Family trees, health reports, names and postcodes were among the sensitive data hacked from the California-based company. It only confirmed the breach months after the infiltration started and once an employee saw the stolen data advertised for sale on the social media platform Reddit, according to the UK Information Commissioner’s Office – which levied the fine.

The information commissioner, John Edwards, called the months-long incident across the summer of 2023 a “profoundly damaging breach”. The compromise of UK data was just a fraction of the wider losses, with the data of 7 million people affected.

23andMe charges users £89 to have their DNA screened using a saliva-based kit, allowing them to discover where their distant ancestors came from in terms of their ethnicity and location. But many customers asked for their DNA data to be deleted from the company’s archives after the hack and it filed for bankruptcy protection in the US in March.

The fine came as a $305m bid to buy the company led by its former chief executive, Anne Wojcicki, looked poised to retake control of the company in a bankruptcy auction.

Edwards said the data breach “exposed sensitive personal information, family histories and even health conditions of thousands of people in the UK”.

“As one of those impacted told us: once this information is out there, it cannot be changed or reissued like a password or credit card number,” he said.

23andMe failed to take basic steps to protect the information and their security systems were inadequate, the UK data protection regulator found. The breaches included failing to install tougher user authentication.

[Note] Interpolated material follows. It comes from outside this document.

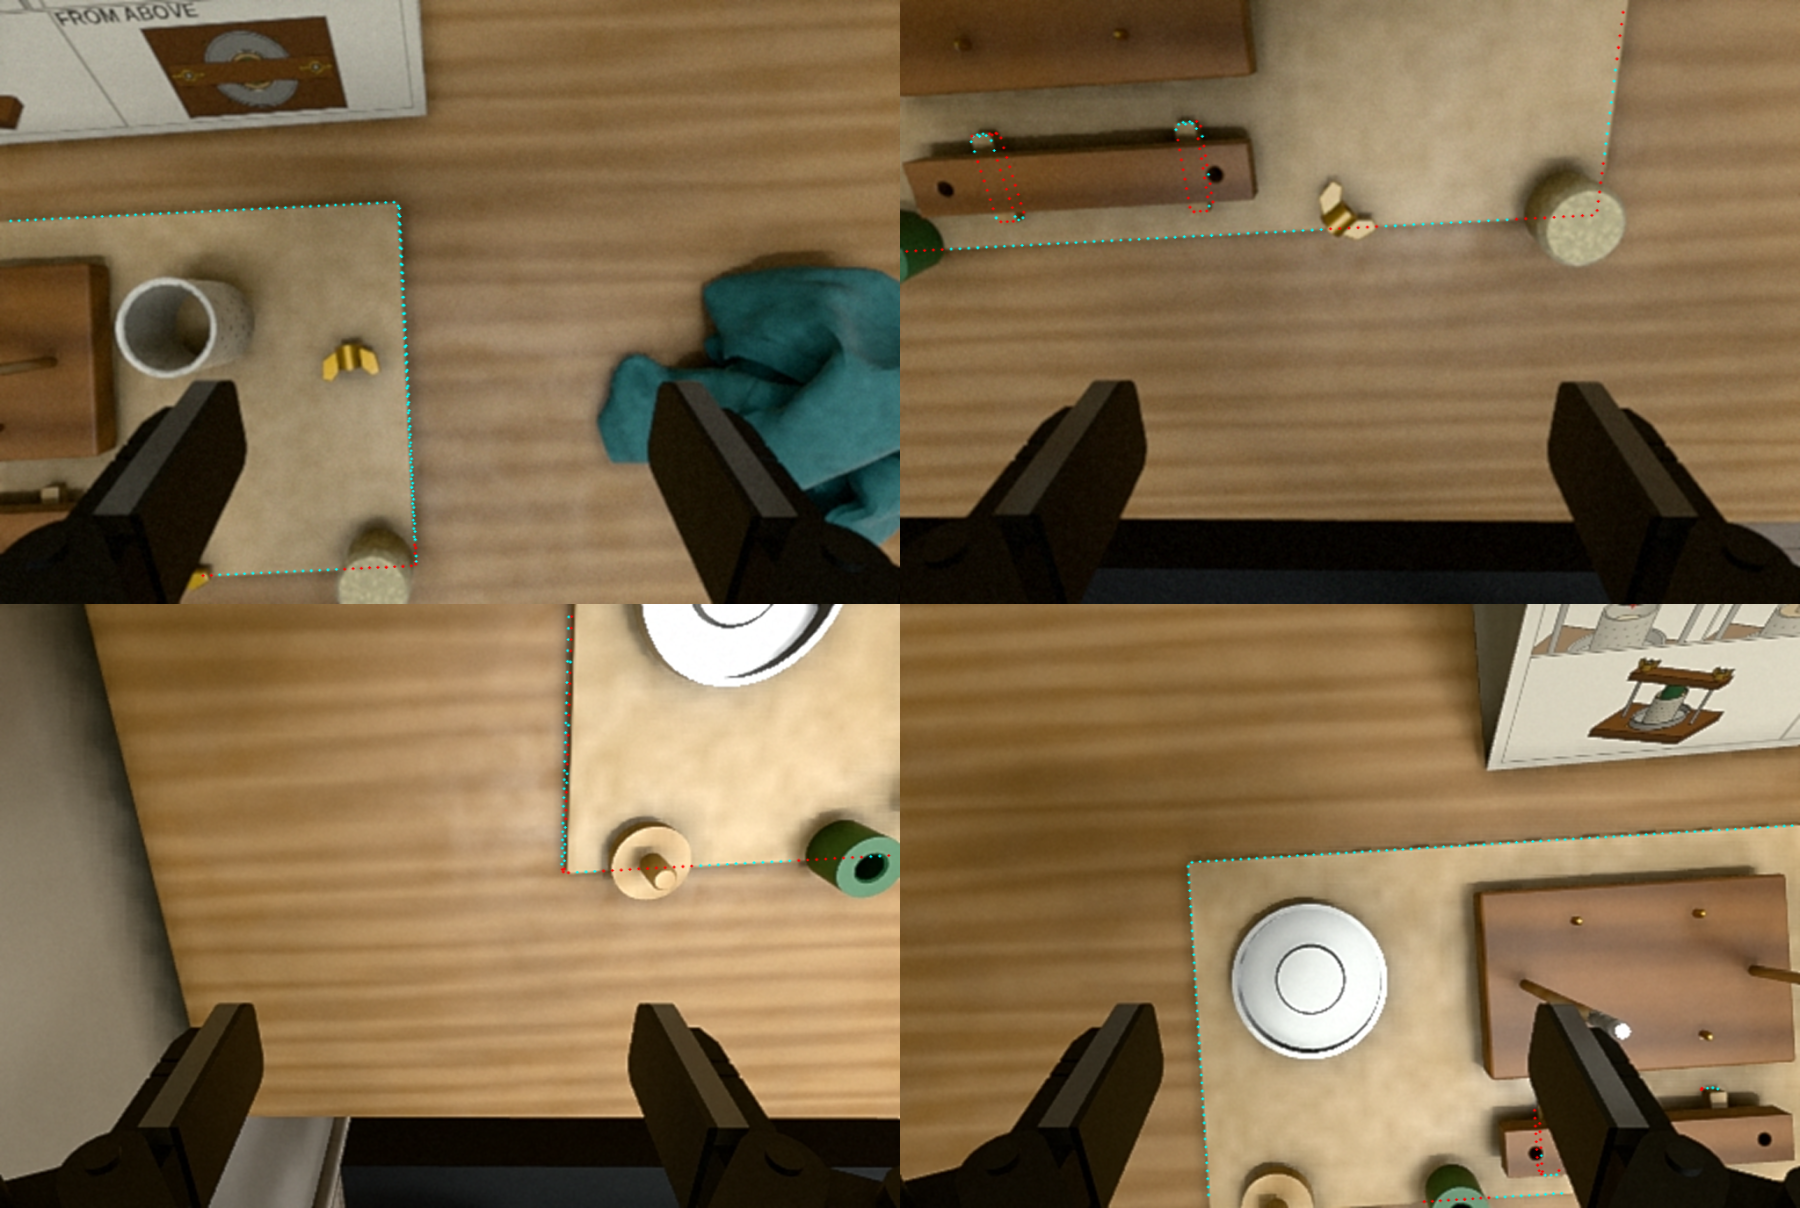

The hacker exploited a common weakness caused by users reusing passwords that had already been stolen in other unrelated data breaches. Hackers then used automated tools to try these passwords in a tactic called “credential stuffing”.

“The warning signs were there, and the company was slow to respond,” said Edwards, who carried out the investigation jointly with the privacy commissioner of Canada. “This left people’s most sensitive data vulnerable to exploitation and harm.”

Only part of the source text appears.